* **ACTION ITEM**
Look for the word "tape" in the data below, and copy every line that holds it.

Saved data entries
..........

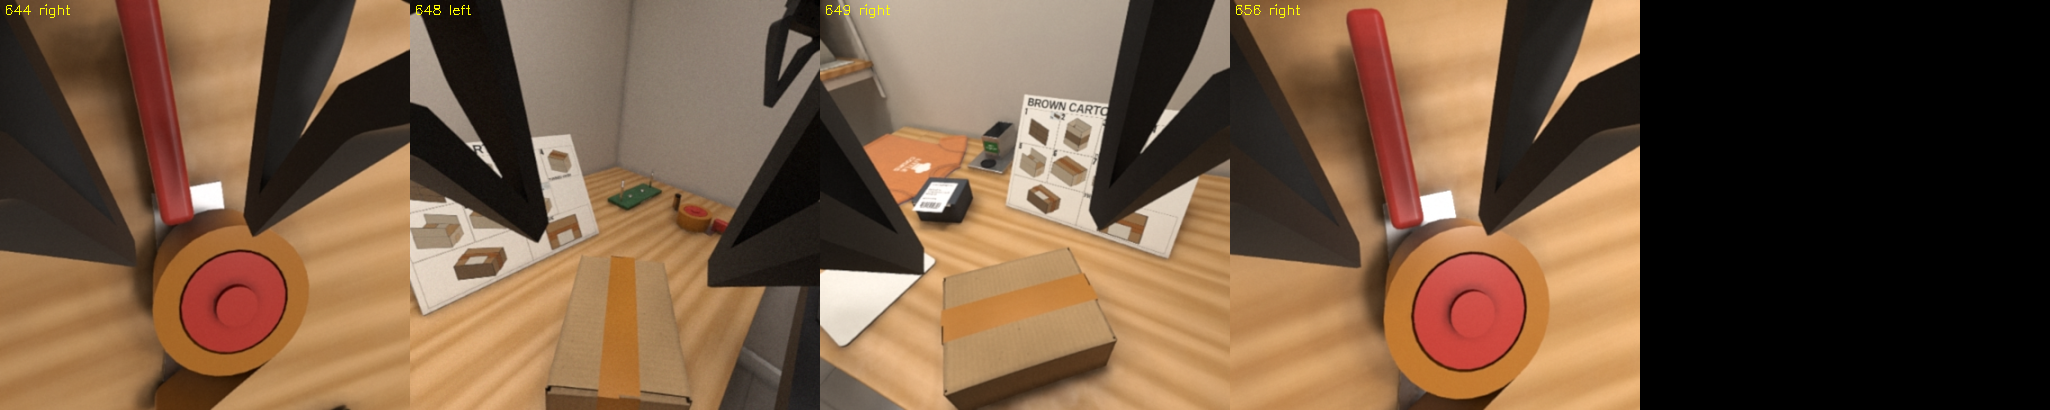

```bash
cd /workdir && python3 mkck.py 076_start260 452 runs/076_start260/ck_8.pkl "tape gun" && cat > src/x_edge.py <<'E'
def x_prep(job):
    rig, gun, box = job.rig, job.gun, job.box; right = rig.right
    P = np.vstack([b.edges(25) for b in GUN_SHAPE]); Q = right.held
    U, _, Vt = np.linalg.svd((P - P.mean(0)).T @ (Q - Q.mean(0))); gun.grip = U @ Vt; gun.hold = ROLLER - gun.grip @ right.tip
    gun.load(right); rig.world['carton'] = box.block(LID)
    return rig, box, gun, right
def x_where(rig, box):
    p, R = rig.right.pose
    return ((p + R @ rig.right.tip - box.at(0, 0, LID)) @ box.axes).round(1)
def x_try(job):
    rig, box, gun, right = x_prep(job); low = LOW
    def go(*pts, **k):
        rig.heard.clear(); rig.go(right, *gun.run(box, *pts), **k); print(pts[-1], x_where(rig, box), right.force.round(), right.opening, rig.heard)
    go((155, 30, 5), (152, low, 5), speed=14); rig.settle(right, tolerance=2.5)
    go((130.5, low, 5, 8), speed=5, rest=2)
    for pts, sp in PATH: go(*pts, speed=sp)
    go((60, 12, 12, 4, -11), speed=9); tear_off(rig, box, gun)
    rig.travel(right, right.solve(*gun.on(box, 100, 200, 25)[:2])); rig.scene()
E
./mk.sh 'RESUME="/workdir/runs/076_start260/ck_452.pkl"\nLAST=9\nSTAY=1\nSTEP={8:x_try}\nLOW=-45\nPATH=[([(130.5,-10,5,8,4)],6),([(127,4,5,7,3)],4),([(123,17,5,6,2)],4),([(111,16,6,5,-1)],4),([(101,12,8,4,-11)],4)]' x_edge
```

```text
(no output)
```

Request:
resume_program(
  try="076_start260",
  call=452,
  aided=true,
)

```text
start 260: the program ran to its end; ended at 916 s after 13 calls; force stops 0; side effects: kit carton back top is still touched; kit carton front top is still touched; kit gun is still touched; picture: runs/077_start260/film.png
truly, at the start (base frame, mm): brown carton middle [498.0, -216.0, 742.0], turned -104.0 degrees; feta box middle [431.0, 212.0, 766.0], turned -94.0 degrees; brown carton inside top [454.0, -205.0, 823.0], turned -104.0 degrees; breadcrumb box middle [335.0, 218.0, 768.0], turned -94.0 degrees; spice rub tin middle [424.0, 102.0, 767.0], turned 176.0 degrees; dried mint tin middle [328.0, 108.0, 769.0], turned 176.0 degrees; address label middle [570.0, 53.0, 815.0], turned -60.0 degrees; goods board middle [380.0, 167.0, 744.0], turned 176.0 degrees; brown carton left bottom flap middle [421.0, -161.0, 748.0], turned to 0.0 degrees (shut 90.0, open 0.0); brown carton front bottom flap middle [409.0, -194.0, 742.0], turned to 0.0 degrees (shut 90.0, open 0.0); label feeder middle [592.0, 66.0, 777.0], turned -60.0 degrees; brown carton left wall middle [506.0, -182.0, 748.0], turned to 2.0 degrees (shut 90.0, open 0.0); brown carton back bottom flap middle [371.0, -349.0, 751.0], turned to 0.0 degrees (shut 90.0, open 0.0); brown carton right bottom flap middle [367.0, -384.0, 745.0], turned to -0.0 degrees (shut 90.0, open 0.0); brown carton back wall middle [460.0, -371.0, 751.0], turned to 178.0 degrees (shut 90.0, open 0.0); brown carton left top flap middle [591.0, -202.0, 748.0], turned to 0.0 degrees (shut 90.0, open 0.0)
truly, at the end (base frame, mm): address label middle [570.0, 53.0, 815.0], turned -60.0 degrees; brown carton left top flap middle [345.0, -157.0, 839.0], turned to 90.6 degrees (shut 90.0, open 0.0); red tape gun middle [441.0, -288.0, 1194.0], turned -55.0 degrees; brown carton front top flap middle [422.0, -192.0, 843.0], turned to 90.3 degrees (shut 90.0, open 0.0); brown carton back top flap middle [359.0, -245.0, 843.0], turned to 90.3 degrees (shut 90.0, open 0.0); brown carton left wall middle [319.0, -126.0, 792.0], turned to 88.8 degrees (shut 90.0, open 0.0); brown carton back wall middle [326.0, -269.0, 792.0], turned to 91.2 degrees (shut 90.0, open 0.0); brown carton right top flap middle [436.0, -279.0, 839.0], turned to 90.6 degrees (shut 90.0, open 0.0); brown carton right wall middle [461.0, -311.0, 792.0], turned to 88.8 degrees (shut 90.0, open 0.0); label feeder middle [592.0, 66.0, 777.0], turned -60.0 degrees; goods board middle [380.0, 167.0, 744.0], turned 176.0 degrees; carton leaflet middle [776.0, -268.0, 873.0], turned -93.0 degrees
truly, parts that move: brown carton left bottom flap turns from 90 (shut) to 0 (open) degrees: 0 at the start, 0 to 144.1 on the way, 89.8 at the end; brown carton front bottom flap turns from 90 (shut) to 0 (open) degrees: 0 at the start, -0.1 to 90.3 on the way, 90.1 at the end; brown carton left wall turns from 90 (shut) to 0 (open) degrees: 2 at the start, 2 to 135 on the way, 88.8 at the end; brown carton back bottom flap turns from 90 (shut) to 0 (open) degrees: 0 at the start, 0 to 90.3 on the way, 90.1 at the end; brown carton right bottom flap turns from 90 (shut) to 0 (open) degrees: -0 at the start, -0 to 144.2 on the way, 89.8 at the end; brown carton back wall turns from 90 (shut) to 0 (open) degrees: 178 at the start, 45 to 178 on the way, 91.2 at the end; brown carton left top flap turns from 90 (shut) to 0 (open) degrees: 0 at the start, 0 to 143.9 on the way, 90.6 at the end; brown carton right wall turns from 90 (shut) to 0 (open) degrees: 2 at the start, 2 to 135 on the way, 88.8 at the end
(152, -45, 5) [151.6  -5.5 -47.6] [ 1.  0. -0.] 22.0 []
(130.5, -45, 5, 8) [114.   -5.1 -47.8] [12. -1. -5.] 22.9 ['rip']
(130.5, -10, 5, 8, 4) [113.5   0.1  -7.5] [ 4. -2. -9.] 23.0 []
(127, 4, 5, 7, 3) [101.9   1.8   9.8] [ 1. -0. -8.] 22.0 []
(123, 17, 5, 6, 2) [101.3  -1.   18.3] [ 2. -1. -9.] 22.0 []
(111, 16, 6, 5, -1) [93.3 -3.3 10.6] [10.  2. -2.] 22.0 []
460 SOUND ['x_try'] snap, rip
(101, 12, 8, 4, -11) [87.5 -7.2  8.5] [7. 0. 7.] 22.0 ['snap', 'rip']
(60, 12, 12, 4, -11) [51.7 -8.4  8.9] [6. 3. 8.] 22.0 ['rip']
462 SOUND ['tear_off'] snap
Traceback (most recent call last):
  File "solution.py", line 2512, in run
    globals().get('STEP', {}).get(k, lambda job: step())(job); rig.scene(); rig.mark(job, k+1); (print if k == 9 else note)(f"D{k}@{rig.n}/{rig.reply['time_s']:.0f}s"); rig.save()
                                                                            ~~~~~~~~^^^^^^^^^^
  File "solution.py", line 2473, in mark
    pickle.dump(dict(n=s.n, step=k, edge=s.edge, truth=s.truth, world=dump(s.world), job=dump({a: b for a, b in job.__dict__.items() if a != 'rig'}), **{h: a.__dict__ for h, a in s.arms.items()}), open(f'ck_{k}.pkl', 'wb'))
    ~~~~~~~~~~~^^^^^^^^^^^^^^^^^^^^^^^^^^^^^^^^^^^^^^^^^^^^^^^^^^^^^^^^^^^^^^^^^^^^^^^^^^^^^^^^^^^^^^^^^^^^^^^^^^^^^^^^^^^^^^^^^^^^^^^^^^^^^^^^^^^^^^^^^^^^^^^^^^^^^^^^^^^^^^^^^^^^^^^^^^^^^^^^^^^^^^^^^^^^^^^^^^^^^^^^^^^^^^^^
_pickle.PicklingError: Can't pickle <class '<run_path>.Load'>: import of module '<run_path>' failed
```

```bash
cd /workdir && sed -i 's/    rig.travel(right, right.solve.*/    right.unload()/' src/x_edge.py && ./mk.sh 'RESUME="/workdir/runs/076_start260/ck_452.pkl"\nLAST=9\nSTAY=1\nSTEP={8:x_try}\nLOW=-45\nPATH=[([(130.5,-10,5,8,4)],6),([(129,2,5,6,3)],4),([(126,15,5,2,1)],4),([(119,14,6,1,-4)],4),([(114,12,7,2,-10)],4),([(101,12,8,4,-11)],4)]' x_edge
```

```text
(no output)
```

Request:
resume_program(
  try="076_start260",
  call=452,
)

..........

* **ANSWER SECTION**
cd /workdir && python3 mkck.py 076_start260 452 runs/076_start260/ck_8.pkl "tape gun" && cat > src/x_edge.py <<'E'
truly, at the end (base frame, mm): address label middle [570.0, 53.0, 815.0], turned -60.0 degrees; brown carton left top flap middle [345.0, -157.0, 839.0], turned to 90.6 degrees (shut 90.0, open 0.0); red tape gun middle [441.0, -288.0, 1194.0], turned -55.0 degrees; brown carton front top flap middle [422.0, -192.0, 843.0], turned to 90.3 degrees (shut 90.0, open 0.0); brown carton back top flap middle [359.0, -245.0, 843.0], turned to 90.3 degrees (shut 90.0, open 0.0); brown carton left wall middle [319.0, -126.0, 792.0], turned to 88.8 degrees (shut 90.0, open 0.0); brown carton back wall middle [326.0, -269.0, 792.0], turned to 91.2 degrees (shut 90.0, open 0.0); brown carton right top flap middle [436.0, -279.0, 839.0], turned to 90.6 degrees (shut 90.0, open 0.0); brown carton right wall middle [461.0, -311.0, 792.0], turned to 88.8 degrees (shut 90.0, open 0.0); label feeder middle [592.0, 66.0, 777.0], turned -60.0 degrees; goods board middle [380.0, 167.0, 744.0], turned 176.0 degrees; carton leaflet middle [776.0, -268.0, 873.0], turned -93.0 degrees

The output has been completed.